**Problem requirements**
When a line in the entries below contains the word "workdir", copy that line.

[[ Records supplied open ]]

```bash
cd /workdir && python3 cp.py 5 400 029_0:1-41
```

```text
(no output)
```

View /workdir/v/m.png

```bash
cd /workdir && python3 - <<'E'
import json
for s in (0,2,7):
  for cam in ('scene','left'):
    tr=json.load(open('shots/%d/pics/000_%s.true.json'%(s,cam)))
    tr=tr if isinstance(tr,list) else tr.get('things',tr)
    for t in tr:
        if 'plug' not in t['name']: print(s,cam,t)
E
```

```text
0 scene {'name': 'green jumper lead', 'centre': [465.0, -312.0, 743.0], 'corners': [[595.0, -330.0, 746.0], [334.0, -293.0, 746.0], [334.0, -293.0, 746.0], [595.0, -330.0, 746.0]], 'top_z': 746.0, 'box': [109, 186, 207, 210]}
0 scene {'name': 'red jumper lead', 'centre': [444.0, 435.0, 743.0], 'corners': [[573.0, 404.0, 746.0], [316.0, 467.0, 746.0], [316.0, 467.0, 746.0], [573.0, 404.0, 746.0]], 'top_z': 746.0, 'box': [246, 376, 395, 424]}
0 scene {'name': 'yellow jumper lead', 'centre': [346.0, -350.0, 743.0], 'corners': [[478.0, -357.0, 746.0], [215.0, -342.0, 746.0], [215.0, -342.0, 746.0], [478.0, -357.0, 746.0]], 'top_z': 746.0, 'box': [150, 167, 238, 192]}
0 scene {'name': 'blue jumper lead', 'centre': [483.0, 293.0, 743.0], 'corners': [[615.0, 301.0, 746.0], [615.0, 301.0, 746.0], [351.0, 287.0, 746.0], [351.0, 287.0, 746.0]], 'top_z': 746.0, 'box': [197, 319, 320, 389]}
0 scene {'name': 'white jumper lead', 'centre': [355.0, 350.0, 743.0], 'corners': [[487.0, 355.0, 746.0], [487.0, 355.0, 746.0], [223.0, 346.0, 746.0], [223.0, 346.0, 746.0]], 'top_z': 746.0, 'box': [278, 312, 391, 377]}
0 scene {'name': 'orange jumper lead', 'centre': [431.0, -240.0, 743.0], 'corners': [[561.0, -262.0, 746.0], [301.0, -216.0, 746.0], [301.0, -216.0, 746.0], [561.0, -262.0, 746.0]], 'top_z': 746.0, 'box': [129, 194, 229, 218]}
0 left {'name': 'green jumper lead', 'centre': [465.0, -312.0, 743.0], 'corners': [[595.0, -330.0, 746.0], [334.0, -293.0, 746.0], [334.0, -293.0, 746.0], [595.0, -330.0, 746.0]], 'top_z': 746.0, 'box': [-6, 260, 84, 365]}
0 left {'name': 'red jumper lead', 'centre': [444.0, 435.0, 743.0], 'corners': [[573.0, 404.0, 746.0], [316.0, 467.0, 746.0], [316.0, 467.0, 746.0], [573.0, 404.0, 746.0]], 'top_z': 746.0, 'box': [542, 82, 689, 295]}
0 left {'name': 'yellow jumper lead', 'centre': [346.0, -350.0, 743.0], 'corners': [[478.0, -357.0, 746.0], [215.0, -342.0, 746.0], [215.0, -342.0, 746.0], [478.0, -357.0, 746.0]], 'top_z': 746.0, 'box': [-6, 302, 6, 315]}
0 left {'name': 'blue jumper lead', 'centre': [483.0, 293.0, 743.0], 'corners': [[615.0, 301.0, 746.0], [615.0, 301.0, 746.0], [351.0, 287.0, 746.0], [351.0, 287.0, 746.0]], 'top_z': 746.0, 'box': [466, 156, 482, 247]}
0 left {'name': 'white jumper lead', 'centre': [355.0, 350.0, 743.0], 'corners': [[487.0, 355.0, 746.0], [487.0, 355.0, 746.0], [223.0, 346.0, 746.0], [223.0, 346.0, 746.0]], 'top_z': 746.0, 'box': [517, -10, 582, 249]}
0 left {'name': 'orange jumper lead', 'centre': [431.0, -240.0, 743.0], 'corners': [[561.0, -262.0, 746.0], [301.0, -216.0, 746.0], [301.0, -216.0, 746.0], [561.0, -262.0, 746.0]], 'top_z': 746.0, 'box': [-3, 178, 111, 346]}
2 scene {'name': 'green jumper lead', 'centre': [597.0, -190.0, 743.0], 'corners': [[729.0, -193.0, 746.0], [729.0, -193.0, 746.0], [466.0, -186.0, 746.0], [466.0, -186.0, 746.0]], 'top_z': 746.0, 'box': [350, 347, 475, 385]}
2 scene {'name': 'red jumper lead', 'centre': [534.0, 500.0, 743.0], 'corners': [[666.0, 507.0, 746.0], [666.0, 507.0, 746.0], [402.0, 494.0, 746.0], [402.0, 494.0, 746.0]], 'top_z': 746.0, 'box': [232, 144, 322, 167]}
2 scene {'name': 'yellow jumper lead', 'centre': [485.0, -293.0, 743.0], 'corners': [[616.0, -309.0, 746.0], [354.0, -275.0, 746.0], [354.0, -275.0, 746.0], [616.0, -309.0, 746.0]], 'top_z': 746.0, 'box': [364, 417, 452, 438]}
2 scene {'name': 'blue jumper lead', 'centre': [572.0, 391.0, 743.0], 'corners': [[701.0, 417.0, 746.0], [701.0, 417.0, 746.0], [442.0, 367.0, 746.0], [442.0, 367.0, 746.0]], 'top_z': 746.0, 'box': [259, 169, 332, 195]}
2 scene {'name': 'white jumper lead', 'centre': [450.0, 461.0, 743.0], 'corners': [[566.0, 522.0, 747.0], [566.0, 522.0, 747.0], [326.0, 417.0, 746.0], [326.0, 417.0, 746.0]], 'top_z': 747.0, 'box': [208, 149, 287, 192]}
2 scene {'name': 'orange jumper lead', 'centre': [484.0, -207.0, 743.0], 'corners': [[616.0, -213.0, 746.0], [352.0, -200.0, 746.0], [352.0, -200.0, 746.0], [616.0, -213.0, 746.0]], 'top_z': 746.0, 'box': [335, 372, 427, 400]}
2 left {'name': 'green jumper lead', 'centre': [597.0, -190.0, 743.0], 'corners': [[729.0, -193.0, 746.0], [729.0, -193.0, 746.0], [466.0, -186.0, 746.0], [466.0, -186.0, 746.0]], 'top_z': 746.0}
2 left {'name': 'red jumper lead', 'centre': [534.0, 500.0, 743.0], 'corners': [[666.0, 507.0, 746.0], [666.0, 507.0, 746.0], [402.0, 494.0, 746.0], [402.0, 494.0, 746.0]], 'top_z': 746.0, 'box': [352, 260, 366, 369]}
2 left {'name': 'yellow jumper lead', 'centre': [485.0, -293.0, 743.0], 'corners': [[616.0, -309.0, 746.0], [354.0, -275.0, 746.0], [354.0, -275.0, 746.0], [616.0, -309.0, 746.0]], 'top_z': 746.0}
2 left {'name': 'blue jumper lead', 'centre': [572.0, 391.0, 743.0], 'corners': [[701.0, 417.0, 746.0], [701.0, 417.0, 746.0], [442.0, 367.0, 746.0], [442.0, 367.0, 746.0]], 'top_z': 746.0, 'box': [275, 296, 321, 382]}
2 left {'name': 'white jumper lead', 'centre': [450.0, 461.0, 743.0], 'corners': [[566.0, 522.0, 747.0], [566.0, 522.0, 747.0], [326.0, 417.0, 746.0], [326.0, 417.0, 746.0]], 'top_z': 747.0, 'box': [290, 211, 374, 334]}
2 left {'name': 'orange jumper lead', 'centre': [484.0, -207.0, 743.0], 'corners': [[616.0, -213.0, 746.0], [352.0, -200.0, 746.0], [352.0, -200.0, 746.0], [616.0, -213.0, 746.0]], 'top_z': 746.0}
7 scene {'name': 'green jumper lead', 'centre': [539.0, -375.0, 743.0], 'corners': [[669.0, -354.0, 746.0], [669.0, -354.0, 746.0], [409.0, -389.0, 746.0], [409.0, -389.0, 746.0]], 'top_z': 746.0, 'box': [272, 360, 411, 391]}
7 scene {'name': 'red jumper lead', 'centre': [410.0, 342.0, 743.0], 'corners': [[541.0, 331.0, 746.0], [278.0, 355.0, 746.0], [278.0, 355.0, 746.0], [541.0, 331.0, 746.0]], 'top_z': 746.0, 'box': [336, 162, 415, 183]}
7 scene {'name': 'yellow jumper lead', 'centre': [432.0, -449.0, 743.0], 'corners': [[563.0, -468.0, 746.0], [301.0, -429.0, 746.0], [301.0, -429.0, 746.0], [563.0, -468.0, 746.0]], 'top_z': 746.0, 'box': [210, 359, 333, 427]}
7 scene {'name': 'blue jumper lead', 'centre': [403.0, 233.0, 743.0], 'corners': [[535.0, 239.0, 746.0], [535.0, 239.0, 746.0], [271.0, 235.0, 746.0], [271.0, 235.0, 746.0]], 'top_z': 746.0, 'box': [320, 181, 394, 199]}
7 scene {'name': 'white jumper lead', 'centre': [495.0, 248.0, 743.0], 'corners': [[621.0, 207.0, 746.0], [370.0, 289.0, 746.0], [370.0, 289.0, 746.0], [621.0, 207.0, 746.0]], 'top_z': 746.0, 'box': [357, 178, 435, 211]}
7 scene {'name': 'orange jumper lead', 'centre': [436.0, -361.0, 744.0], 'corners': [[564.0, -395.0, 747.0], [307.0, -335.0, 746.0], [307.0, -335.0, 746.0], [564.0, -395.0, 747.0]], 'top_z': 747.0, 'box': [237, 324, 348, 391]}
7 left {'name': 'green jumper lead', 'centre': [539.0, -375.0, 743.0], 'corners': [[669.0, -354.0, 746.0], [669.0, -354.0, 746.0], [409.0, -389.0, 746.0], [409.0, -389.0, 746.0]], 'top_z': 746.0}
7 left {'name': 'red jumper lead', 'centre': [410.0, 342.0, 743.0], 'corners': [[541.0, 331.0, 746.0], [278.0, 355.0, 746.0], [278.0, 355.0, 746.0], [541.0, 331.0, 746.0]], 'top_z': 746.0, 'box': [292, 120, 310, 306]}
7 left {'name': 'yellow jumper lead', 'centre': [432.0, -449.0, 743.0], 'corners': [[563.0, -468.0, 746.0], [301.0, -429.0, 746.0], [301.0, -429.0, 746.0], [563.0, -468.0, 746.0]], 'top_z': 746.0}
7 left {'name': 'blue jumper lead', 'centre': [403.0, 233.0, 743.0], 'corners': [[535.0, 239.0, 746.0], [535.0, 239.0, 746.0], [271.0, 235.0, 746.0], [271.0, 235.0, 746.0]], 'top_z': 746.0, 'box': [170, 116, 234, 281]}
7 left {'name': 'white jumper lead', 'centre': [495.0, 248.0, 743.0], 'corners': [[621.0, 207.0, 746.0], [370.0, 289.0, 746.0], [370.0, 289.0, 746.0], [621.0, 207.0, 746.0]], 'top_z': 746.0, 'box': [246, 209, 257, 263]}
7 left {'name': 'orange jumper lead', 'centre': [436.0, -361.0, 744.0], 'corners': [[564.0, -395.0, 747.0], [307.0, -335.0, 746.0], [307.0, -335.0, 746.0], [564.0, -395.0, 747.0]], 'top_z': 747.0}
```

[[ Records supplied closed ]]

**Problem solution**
cd /workdir && python3 cp.py 5 400 029_0:1-41
View /workdir/v/m.png
cd /workdir && python3 - <<'E'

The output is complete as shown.